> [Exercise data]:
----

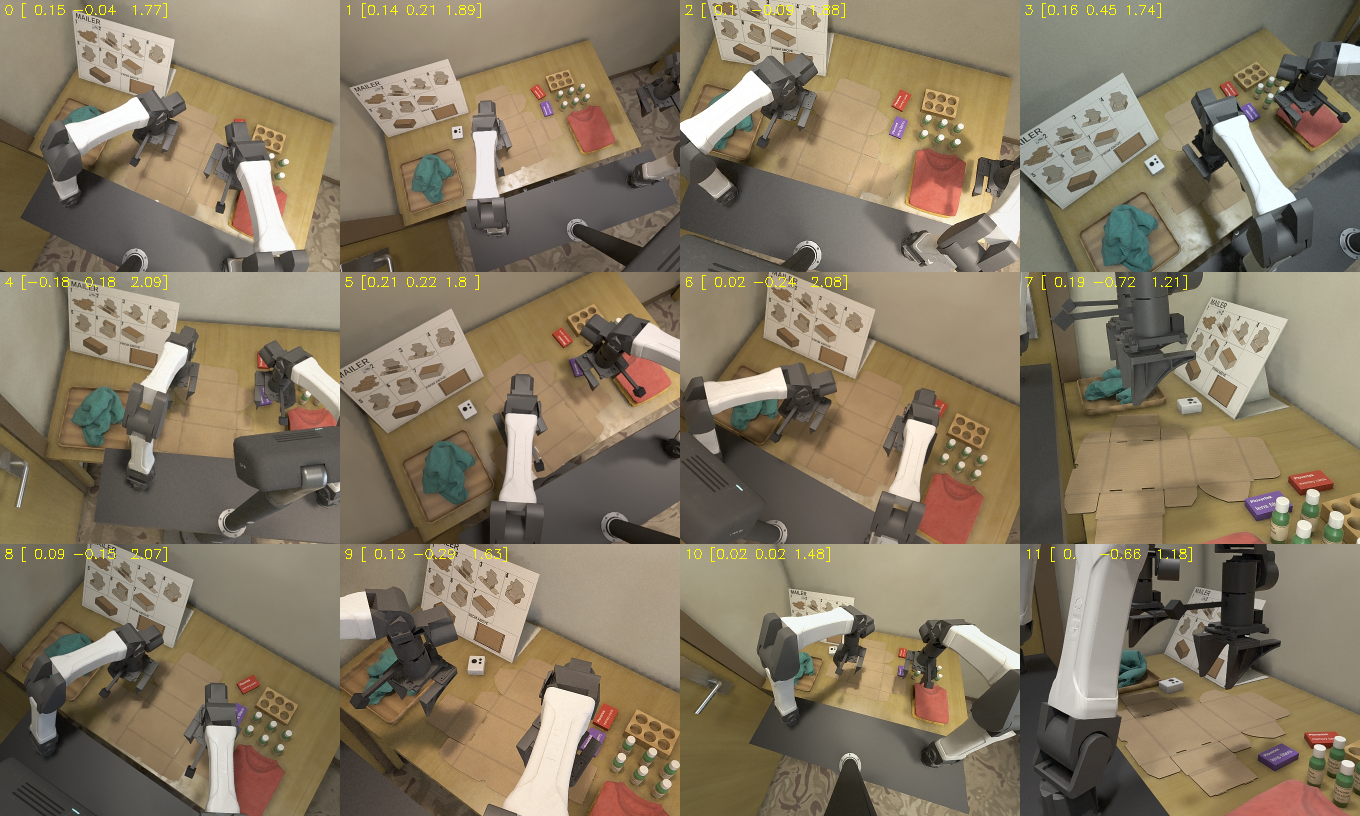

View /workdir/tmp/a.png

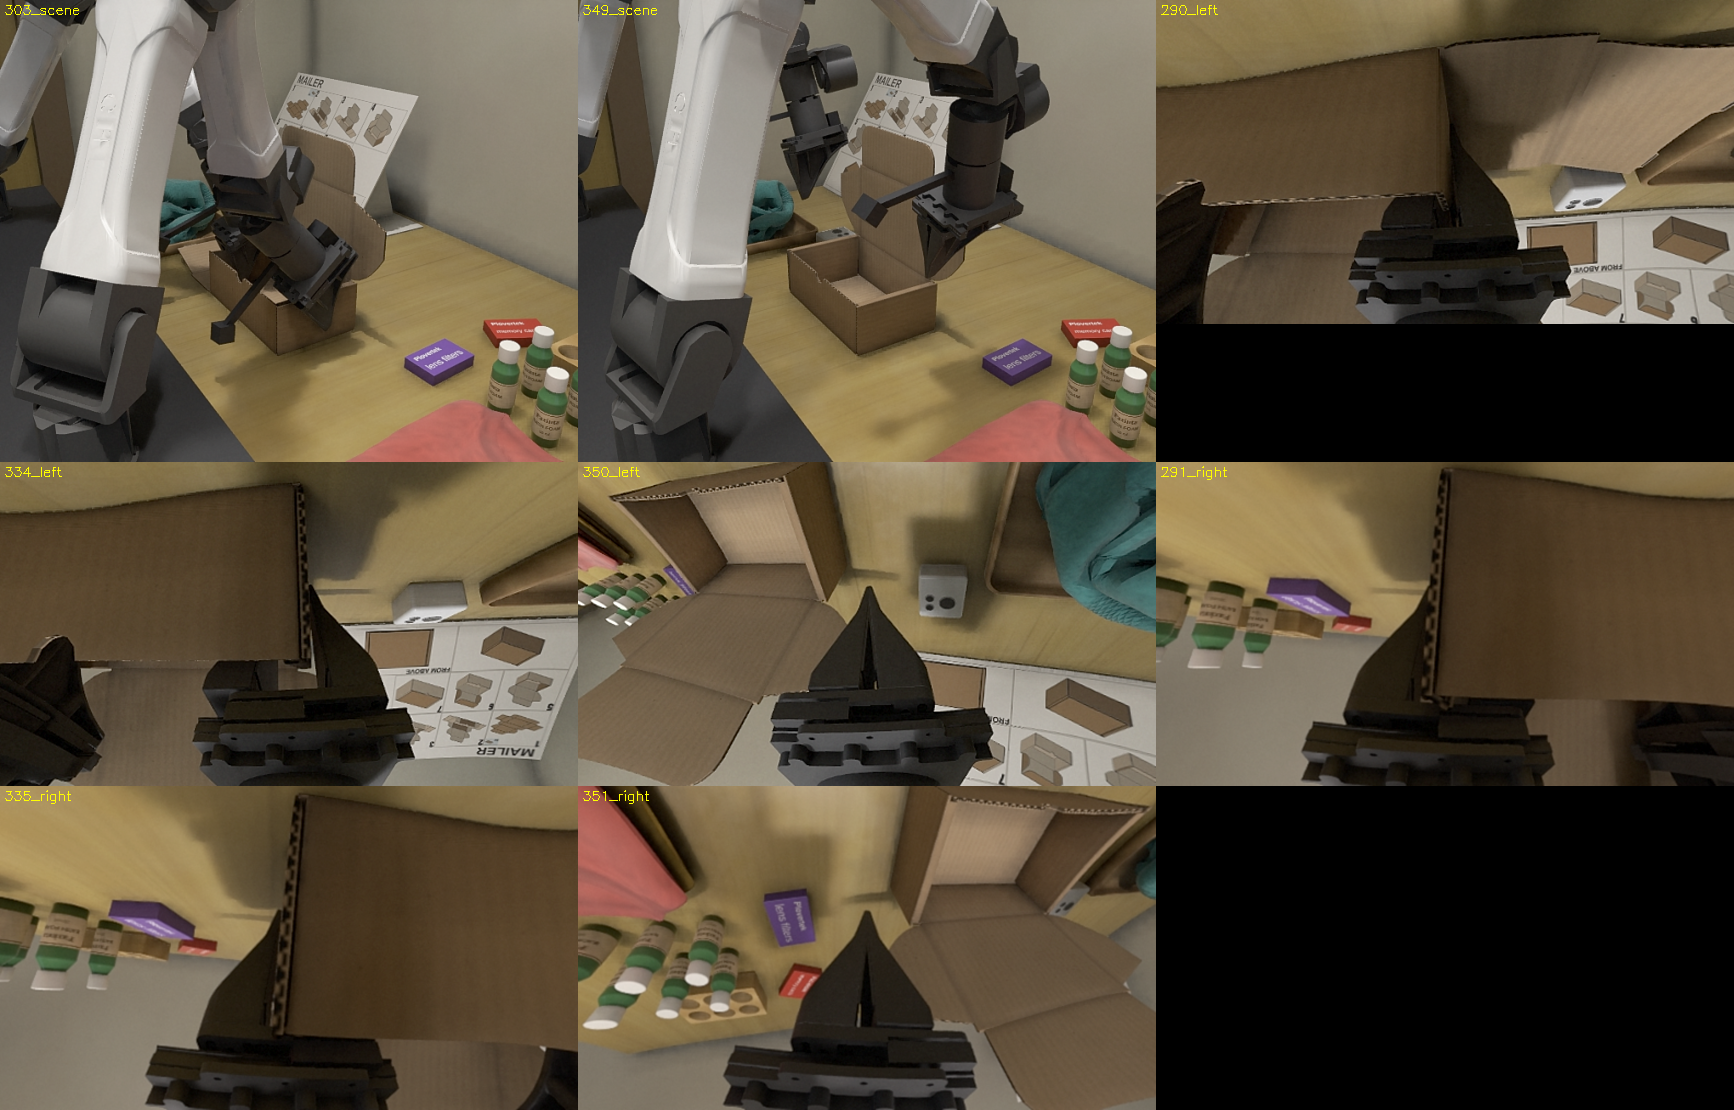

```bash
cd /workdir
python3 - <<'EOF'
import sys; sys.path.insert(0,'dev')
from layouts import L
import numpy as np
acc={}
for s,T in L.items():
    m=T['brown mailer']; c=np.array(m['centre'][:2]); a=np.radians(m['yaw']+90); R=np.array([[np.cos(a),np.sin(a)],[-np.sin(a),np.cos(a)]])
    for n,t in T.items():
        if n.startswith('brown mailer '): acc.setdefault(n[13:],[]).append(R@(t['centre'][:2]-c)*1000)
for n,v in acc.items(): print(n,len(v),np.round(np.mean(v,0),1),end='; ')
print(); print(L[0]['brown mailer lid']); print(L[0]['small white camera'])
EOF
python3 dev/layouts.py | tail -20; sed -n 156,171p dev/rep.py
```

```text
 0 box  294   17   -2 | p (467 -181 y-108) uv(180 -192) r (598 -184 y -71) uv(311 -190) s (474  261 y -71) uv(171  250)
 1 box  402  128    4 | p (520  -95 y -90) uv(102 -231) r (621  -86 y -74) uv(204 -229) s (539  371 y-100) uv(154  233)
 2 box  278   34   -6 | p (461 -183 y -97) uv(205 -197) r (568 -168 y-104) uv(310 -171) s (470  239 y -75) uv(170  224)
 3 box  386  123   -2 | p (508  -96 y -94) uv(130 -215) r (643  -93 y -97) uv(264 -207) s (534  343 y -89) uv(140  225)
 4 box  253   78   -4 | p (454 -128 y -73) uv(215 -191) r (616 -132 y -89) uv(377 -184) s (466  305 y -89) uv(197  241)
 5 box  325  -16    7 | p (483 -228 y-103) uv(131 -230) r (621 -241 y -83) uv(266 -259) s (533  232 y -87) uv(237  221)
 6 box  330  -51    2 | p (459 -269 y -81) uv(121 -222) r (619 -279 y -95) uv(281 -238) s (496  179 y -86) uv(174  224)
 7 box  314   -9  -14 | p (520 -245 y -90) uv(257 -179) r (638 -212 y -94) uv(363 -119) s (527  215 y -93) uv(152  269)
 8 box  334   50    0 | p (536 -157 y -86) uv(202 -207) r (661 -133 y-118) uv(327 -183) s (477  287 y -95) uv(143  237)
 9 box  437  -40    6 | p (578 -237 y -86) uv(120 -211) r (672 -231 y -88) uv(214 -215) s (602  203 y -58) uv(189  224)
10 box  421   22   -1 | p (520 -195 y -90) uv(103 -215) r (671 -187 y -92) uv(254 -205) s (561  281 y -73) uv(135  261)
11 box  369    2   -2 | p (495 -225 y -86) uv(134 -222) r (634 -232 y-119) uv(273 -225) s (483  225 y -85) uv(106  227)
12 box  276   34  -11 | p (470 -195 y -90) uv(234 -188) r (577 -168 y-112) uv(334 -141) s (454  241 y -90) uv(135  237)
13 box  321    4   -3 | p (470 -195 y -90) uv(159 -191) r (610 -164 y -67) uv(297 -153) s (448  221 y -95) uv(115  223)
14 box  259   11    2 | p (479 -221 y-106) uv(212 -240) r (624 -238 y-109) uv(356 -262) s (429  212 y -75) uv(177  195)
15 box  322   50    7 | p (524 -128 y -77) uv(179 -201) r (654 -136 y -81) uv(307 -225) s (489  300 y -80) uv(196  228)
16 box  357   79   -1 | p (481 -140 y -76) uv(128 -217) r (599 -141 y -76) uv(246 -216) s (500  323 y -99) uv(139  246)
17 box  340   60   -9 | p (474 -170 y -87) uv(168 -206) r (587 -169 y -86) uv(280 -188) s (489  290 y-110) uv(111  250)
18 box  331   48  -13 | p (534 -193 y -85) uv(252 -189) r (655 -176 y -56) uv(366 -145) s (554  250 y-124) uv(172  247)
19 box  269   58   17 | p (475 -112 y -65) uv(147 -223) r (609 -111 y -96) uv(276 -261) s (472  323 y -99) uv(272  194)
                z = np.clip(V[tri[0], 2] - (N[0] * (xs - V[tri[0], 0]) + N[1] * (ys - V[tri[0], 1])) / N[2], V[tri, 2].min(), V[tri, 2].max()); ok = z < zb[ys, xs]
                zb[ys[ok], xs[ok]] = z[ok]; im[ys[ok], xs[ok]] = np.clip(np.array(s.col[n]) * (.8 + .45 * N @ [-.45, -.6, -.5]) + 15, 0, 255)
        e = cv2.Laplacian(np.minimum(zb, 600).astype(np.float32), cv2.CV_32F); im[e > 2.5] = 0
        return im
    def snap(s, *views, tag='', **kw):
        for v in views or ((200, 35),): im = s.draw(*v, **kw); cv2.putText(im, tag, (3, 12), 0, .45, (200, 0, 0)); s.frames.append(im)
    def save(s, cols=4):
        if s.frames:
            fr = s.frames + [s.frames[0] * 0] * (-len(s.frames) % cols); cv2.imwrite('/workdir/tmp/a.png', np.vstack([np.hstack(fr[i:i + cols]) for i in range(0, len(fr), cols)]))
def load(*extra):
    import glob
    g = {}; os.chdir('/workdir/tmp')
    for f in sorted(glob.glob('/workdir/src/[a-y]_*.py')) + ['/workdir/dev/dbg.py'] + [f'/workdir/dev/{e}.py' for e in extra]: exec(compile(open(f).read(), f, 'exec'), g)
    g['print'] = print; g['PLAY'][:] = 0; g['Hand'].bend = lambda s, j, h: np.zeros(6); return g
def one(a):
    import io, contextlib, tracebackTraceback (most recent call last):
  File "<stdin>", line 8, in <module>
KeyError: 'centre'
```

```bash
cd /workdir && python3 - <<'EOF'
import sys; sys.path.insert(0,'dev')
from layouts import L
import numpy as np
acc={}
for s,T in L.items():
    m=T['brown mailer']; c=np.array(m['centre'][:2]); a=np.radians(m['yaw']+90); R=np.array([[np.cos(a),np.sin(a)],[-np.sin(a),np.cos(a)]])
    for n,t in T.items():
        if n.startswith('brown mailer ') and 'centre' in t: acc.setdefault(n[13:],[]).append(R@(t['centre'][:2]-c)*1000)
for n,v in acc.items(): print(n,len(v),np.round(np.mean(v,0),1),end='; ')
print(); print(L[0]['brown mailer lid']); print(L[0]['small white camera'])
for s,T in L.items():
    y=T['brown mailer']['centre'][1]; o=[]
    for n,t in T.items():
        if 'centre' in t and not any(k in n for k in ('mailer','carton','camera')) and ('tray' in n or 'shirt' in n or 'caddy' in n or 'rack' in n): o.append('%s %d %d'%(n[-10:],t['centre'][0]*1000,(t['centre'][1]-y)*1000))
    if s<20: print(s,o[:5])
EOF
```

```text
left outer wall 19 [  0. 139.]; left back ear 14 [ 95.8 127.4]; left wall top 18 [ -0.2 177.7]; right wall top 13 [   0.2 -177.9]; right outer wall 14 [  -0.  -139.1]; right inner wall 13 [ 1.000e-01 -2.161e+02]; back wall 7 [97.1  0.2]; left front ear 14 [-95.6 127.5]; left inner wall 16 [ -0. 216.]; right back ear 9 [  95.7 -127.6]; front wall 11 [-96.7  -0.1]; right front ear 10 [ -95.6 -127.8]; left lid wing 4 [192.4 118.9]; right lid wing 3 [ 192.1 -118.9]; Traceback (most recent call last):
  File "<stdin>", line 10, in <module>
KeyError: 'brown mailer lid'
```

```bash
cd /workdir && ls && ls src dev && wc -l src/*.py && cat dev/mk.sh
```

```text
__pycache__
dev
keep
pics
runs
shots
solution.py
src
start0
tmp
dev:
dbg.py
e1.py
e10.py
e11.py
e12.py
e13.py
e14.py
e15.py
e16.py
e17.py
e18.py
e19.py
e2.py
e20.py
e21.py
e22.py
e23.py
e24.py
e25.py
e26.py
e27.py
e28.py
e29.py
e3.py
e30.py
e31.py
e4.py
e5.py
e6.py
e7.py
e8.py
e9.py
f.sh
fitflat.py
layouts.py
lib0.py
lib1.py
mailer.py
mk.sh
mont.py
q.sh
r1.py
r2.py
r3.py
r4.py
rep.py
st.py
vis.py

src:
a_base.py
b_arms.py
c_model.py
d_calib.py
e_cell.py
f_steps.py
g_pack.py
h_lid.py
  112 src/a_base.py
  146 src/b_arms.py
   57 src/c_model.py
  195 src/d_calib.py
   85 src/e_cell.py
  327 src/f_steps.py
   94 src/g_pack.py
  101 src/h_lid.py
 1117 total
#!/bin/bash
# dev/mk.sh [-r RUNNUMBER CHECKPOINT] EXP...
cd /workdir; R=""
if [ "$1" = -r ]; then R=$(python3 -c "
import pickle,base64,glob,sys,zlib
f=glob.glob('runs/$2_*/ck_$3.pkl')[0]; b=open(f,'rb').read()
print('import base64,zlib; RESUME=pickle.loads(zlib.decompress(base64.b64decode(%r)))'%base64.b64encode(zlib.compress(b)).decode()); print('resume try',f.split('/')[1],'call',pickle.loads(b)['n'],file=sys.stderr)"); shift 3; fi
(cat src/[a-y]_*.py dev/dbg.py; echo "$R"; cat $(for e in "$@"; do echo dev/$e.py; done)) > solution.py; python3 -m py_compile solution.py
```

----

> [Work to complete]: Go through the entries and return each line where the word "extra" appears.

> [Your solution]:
def load(*extra):
    for f in sorted(glob.glob('/workdir/src/[a-y]_*.py')) + ['/workdir/dev/dbg.py'] + [f'/workdir/dev/{e}.py' for e in extra]: exec(compile(open(f).read(), f, 'exec'), g)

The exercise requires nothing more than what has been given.